En fin de compte, si la mise en œuvre se fait d’une manière qui n’oblige pas les pays à considérer la géopolitique, à aller avec le partenariat ou la BRI, alors ce sera acceptable.

Choi Shing Kwok

PDG ISEAS – Institut Yusof Ishak

Lorsqu’on lui a demandé si le partenariat n’était rien de plus que des « lignes de bataille géopolitiques tracées » par les États-Unis contre la Chine, Choi a déclaré que la manière dont le plan du G-7 était mis en œuvre signalerait ses intentions.

« Il y a des raisons de lancer le partenariat. Il offre des alternatives à la BRI de manière très délibérée », a déclaré Choi.

« En fin de compte, si la mise en œuvre se fait d’une manière qui n’oblige pas les pays à tenir compte de la géopolitique – pour aller avec le partenariat ou la BRI – alors ce sera acceptable. »

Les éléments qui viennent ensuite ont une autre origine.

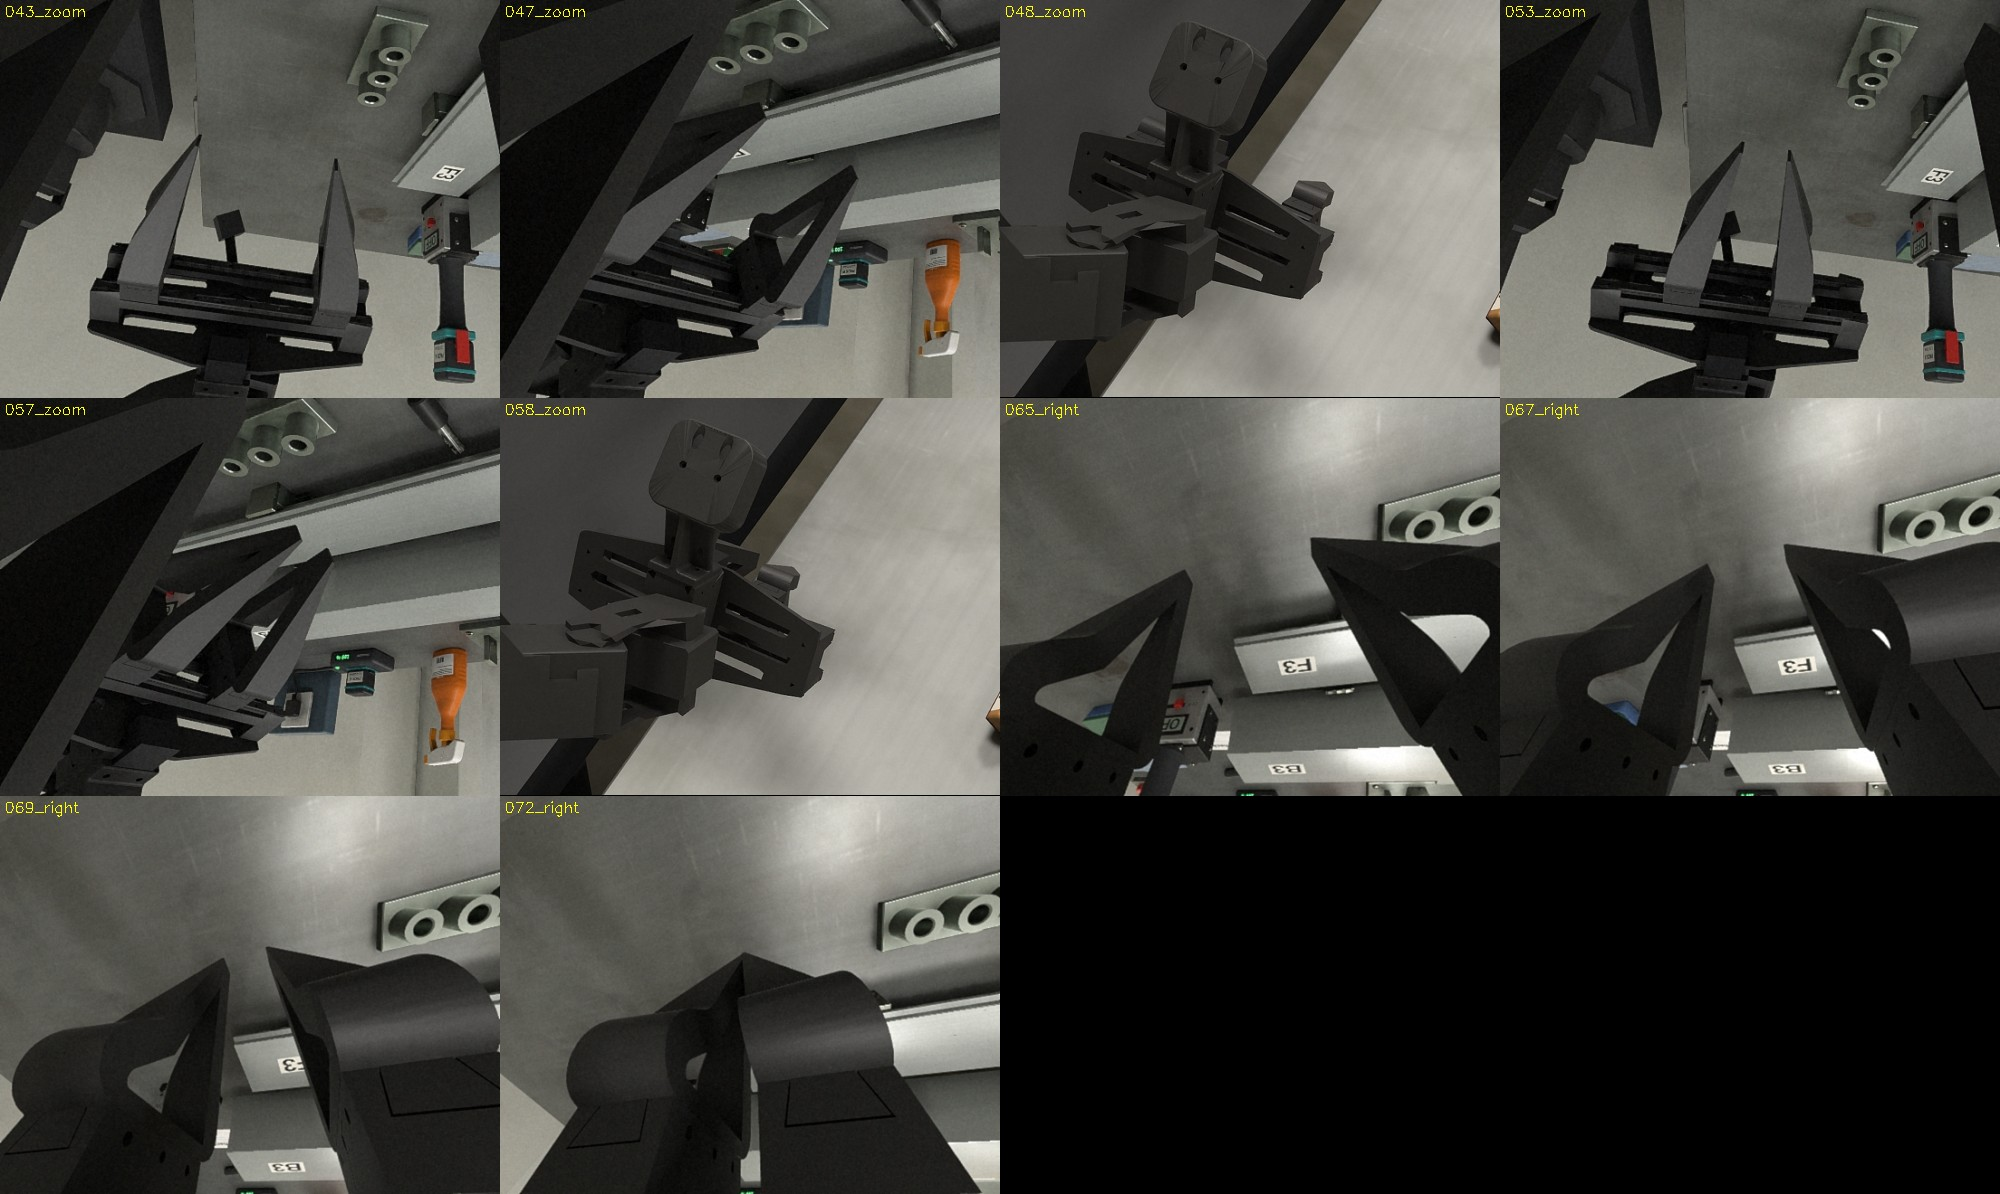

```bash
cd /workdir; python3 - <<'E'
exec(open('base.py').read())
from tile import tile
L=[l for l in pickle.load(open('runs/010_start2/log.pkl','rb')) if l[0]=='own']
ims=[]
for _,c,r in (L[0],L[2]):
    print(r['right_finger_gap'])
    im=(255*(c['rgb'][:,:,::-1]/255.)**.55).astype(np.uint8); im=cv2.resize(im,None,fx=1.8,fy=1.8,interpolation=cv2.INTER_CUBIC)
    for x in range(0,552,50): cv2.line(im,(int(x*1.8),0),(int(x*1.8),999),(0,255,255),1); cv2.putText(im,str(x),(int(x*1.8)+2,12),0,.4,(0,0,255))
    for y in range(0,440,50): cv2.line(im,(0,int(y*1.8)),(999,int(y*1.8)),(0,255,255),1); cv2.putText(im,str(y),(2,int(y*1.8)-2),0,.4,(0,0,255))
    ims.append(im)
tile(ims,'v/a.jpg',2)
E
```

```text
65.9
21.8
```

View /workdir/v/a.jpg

Qui pourrait en profiter ?

Alors que les grandes économies intensifient désormais leur soutien aux infrastructures pour les pays en développement, des endroits comme l’Inde, le Brésil et l’Indonésie sont susceptibles d’annoncer une plus grande croissance économique, a déclaré le fondateur du Riedel Research Group, David Riedel, à « Squawk on Monday. Box » de CNBC.

Il a dit que peu importait qui investissait, tant que plus d’efforts seraient dépensés, mais a souligné que les résultats ne seraient pas perceptibles du jour au lendemain.

« Cela ne signifie pas grand-chose à court terme, mais à long terme, les investisseurs doivent apprécier l’importance des investissements dans les infrastructures, peu importe qui les fait », a déclaré Riedel.

Selon l’OCDEL’Asie à elle seule a besoin d’environ 26 billions de dollars pour payer la construction d’infrastructures, y compris des projets verts jusqu’en 2030.

Si plus d’argent était offert aux pays en développement, des endroits comme le Brésil, l’Inde et l’Indonésie gagneraient, a ajouté Reidel.

Le Brésil a une grande population et une grande économie et pourrait avoir besoin de plus d’infrastructures pour stimuler la croissance, tandis que l’Indonésie, en tant qu’exportateur d’énergie, connaîtrait une croissance si plus d’argent était investi dans son projet énergétique, a-t-il déclaré.